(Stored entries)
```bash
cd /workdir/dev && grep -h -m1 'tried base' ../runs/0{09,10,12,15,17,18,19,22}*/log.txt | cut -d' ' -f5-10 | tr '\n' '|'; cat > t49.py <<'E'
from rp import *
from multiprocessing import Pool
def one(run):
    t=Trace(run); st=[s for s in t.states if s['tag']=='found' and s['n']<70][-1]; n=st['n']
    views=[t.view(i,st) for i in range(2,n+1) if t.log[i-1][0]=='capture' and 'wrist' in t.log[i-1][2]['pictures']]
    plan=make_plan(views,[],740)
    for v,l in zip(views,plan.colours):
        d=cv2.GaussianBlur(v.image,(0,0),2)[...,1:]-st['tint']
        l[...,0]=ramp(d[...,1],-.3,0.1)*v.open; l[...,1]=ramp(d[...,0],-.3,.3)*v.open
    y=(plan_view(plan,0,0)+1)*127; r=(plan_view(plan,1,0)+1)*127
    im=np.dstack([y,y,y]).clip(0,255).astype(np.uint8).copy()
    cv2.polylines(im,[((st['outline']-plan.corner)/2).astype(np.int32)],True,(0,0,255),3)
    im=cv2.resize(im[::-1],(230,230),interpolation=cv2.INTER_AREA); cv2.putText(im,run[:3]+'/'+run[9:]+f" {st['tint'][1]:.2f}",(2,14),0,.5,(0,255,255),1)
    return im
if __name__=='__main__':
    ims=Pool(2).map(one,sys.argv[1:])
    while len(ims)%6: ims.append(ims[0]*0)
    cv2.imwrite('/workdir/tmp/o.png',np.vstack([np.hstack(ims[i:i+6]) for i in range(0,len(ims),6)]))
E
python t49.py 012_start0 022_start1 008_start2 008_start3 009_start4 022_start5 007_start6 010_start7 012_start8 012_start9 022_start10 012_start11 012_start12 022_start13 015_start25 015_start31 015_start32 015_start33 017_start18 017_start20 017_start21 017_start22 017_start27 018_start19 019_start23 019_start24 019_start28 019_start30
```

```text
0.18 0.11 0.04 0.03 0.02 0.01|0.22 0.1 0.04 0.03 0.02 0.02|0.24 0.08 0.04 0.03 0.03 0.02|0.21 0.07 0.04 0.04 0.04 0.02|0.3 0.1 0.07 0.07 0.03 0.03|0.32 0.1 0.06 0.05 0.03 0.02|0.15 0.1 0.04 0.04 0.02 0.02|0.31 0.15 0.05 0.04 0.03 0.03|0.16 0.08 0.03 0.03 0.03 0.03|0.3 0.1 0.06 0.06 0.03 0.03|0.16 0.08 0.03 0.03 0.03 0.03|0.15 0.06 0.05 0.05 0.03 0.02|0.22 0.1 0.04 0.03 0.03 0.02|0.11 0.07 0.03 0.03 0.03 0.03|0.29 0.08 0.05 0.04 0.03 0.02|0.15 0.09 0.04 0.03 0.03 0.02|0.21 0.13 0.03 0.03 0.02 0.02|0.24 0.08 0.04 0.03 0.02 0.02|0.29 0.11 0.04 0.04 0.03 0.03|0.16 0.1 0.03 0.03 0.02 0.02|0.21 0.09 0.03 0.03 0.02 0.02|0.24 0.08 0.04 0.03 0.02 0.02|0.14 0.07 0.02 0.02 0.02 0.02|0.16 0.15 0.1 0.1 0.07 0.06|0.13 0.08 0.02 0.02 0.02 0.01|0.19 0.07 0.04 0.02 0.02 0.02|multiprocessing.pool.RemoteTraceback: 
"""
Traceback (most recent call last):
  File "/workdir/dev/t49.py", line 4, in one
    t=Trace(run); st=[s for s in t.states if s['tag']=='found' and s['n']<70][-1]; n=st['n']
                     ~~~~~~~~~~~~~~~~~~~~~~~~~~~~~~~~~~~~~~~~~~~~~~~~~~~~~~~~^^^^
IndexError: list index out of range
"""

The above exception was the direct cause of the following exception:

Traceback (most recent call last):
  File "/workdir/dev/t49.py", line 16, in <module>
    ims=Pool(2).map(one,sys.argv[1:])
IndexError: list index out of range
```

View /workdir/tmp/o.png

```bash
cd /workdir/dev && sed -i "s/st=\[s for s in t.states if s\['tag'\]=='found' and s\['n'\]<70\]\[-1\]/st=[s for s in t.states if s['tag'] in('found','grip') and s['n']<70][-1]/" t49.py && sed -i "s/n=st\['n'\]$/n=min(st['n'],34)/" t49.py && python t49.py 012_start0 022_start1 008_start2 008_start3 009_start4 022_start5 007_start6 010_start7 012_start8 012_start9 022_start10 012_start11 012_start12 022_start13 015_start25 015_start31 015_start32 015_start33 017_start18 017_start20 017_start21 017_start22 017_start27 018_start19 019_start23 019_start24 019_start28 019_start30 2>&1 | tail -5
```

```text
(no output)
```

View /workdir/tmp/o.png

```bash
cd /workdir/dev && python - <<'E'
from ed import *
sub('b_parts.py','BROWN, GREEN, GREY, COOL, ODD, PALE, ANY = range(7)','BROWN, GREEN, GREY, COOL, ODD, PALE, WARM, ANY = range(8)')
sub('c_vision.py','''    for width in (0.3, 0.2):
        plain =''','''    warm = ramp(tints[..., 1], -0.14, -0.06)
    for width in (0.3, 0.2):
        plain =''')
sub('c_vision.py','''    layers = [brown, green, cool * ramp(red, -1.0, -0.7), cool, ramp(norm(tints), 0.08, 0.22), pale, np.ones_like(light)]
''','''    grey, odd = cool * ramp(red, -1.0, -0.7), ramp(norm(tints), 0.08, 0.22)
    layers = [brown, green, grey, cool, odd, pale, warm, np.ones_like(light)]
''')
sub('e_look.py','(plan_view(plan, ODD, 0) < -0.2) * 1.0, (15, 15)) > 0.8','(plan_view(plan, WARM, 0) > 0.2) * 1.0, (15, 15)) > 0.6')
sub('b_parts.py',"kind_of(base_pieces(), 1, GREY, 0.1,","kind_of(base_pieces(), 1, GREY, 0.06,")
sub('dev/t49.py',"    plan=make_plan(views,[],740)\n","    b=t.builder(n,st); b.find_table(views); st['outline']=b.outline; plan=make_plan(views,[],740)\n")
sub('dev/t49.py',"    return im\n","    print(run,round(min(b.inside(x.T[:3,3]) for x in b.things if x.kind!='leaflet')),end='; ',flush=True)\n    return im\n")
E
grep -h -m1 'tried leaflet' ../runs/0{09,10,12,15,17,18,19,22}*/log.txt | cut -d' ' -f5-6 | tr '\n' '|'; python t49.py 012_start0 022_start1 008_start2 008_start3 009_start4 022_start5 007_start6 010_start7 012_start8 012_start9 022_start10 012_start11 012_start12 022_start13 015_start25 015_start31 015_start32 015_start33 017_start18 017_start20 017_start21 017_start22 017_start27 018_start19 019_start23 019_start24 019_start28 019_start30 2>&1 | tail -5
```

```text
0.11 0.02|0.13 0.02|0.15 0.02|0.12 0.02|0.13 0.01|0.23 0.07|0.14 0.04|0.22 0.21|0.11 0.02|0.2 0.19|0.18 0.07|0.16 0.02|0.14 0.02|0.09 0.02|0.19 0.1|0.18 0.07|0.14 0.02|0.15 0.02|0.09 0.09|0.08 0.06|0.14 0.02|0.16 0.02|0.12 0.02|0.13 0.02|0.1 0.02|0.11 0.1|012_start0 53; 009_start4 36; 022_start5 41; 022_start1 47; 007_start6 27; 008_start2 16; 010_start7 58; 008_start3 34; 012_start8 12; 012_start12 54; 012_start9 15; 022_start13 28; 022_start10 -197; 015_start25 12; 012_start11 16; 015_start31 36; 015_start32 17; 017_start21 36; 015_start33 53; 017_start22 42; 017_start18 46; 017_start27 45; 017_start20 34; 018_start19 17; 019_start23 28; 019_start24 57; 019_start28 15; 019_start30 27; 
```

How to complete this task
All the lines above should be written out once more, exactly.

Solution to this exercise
```bash
cd /workdir/dev && grep -h -m1 'tried base' ../runs/0{09,10,12,15,17,18,19,22}*/log.txt | cut -d' ' -f5-10 | tr '\n' '|'; cat > t49.py <<'E'
from rp import *
from multiprocessing import Pool
def one(run):
    t=Trace(run); st=[s for s in t.states if s['tag']=='found' and s['n']<70][-1]; n=st['n']
    views=[t.view(i,st) for i in range(2,n+1) if t.log[i-1][0]=='capture' and 'wrist' in t.log[i-1][2]['pictures']]
    plan=make_plan(views,[],740)
    for v,l in zip(views,plan.colours):
        d=cv2.GaussianBlur(v.image,(0,0),2)[...,1:]-st['tint']
        l[...,0]=ramp(d[...,1],-.3,0.1)*v.open; l[...,1]=ramp(d[...,0],-.3,.3)*v.open
    y=(plan_view(plan,0,0)+1)*127; r=(plan_view(plan,1,0)+1)*127
    im=np.dstack([y,y,y]).clip(0,255).astype(np.uint8).copy()
    cv2.polylines(im,[((st['outline']-plan.corner)/2).astype(np.int32)],True,(0,0,255),3)
    im=cv2.resize(im[::-1],(230,230),interpolation=cv2.INTER_AREA); cv2.putText(im,run[:3]+'/'+run[9:]+f" {st['tint'][1]:.2f}",(2,14),0,.5,(0,255,255),1)
    return im
if __name__=='__main__':
    ims=Pool(2).map(one,sys.argv[1:])
    while len(ims)%6: ims.append(ims[0]*0)
    cv2.imwrite('/workdir/tmp/o.png',np.vstack([np.hstack(ims[i:i+6]) for i in range(0,len(ims),6)]))
E
python t49.py 012_start0 022_start1 008_start2 008_start3 009_start4 022_start5 007_start6 010_start7 012_start8 012_start9 022_start10 012_start11 012_start12 022_start13 015_start25 015_start31 015_start32 015_start33 017_start18 017_start20 017_start21 017_start22 017_start27 018_start19 019_start23 019_start24 019_start28 019_start30
```

```text
0.18 0.11 0.04 0.03 0.02 0.01|0.22 0.1 0.04 0.03 0.02 0.02|0.24 0.08 0.04 0.03 0.03 0.02|0.21 0.07 0.04 0.04 0.04 0.02|0.3 0.1 0.07 0.07 0.03 0.03|0.32 0.1 0.06 0.05 0.03 0.02|0.15 0.1 0.04 0.04 0.02 0.02|0.31 0.15 0.05 0.04 0.03 0.03|0.16 0.08 0.03 0.03 0.03 0.03|0.3 0.1 0.06 0.06 0.03 0.03|0.16 0.08 0.03 0.03 0.03 0.03|0.15 0.06 0.05 0.05 0.03 0.02|0.22 0.1 0.04 0.03 0.03 0.02|0.11 0.07 0.03 0.03 0.03 0.03|0.29 0.08 0.05 0.04 0.03 0.02|0.15 0.09 0.04 0.03 0.03 0.02|0.21 0.13 0.03 0.03 0.02 0.02|0.24 0.08 0.04 0.03 0.02 0.02|0.29 0.11 0.04 0.04 0.03 0.03|0.16 0.1 0.03 0.03 0.02 0.02|0.21 0.09 0.03 0.03 0.02 0.02|0.24 0.08 0.04 0.03 0.02 0.02|0.14 0.07 0.02 0.02 0.02 0.02|0.16 0.15 0.1 0.1 0.07 0.06|0.13 0.08 0.02 0.02 0.02 0.01|0.19 0.07 0.04 0.02 0.02 0.02|multiprocessing.pool.RemoteTraceback: 
"""
Traceback (most recent call last):
  File "/workdir/dev/t49.py", line 4, in one
    t=Trace(run); st=[s for s in t.states if s['tag']=='found' and s['n']<70][-1]; n=st['n']
                     ~~~~~~~~~~~~~~~~~~~~~~~~~~~~~~~~~~~~~~~~~~~~~~~~~~~~~~~~^^^^
IndexError: list index out of range
"""

The above exception was the direct cause of the following exception:

Traceback (most recent call last):
  File "/workdir/dev/t49.py", line 16, in <module>
    ims=Pool(2).map(one,sys.argv[1:])
IndexError: list index out of range
```

View /workdir/tmp/o.png

```bash
cd /workdir/dev && sed -i "s/st=\[s for s in t.states if s\['tag'\]=='found' and s\['n'\]<70\]\[-1\]/st=[s for s in t.states if s['tag'] in('found','grip') and s['n']<70][-1]/" t49.py && sed -i "s/n=st\['n'\]$/n=min(st['n'],34)/" t49.py && python t49.py 012_start0 022_start1 008_start2 008_start3 009_start4 022_start5 007_start6 010_start7 012_start8 012_start9 022_start10 012_start11 012_start12 022_start13 015_start25 015_start31 015_start32 015_start33 017_start18 017_start20 017_start21 017_start22 017_start27 018_start19 019_start23 019_start24 019_start28 019_start30 2>&1 | tail -5
```

```text
(no output)
```

View /workdir/tmp/o.png

```bash
cd /workdir/dev && python - <<'E'
from ed import *
sub('b_parts.py','BROWN, GREEN, GREY, COOL, ODD, PALE, ANY = range(7)','BROWN, GREEN, GREY, COOL, ODD, PALE, WARM, ANY = range(8)')
sub('c_vision.py','''    for width in (0.3, 0.2):
        plain =''','''    warm = ramp(tints[..., 1], -0.14, -0.06)
    for width in (0.3, 0.2):
        plain =''')
sub('c_vision.py','''    layers = [brown, green, cool * ramp(red, -1.0, -0.7), cool, ramp(norm(tints), 0.08, 0.22), pale, np.ones_like(light)]
''','''    grey, odd = cool * ramp(red, -1.0, -0.7), ramp(norm(tints), 0.08, 0.22)
    layers = [brown, green, grey, cool, odd, pale, warm, np.ones_like(light)]
''')
sub('e_look.py','(plan_view(plan, ODD, 0) < -0.2) * 1.0, (15, 15)) > 0.8','(plan_view(plan, WARM, 0) > 0.2) * 1.0, (15, 15)) > 0.6')
sub('b_parts.py',"kind_of(base_pieces(), 1, GREY, 0.1,","kind_of(base_pieces(), 1, GREY, 0.06,")
sub('dev/t49.py',"    plan=make_plan(views,[],740)\n","    b=t.builder(n,st); b.find_table(views); st['outline']=b.outline; plan=make_plan(views,[],740)\n")
sub('dev/t49.py',"    return im\n","    print(run,round(min(b.inside(x.T[:3,3]) for x in b.things if x.kind!='leaflet')),end='; ',flush=True)\n    return im\n")
E
grep -h -m1 'tried leaflet' ../runs/0{09,10,12,15,17,18,19,22}*/log.txt | cut -d' ' -f5-6 | tr '\n' '|'; python t49.py 012_start0 022_start1 008_start2 008_start3 009_start4 022_start5 007_start6 010_start7 012_start8 012_start9 022_start10 012_start11 012_start12 022_start13 015_start25 015_start31 015_start32 015_start33 017_start18 017_start20 017_start21 017_start22 017_start27 018_start19 019_start23 019_start24 019_start28 019_start30 2>&1 | tail -5
```

```text
0.11 0.02|0.13 0.02|0.15 0.02|0.12 0.02|0.13 0.01|0.23 0.07|0.14 0.04|0.22 0.21|0.11 0.02|0.2 0.19|0.18 0.07|0.16 0.02|0.14 0.02|0.09 0.02|0.19 0.1|0.18 0.07|0.14 0.02|0.15 0.02|0.09 0.09|0.08 0.06|0.14 0.02|0.16 0.02|0.12 0.02|0.13 0.02|0.1 0.02|0.11 0.1|012_start0 53; 009_start4 36; 022_start5 41; 022_start1 47; 007_start6 27; 008_start2 16; 010_start7 58; 008_start3 34; 012_start8 12; 012_start12 54; 012_start9 15; 022_start13 28; 022_start10 -197; 015_start25 12; 012_start11 16; 015_start31 36; 015_start32 17; 017_start21 36; 015_start33 53; 017_start22 42; 017_start18 46; 017_start27 45; 017_start20 34; 018_start19 17; 019_start23 28; 019_start24 57; 019_start28 15; 019_start30 27; 
```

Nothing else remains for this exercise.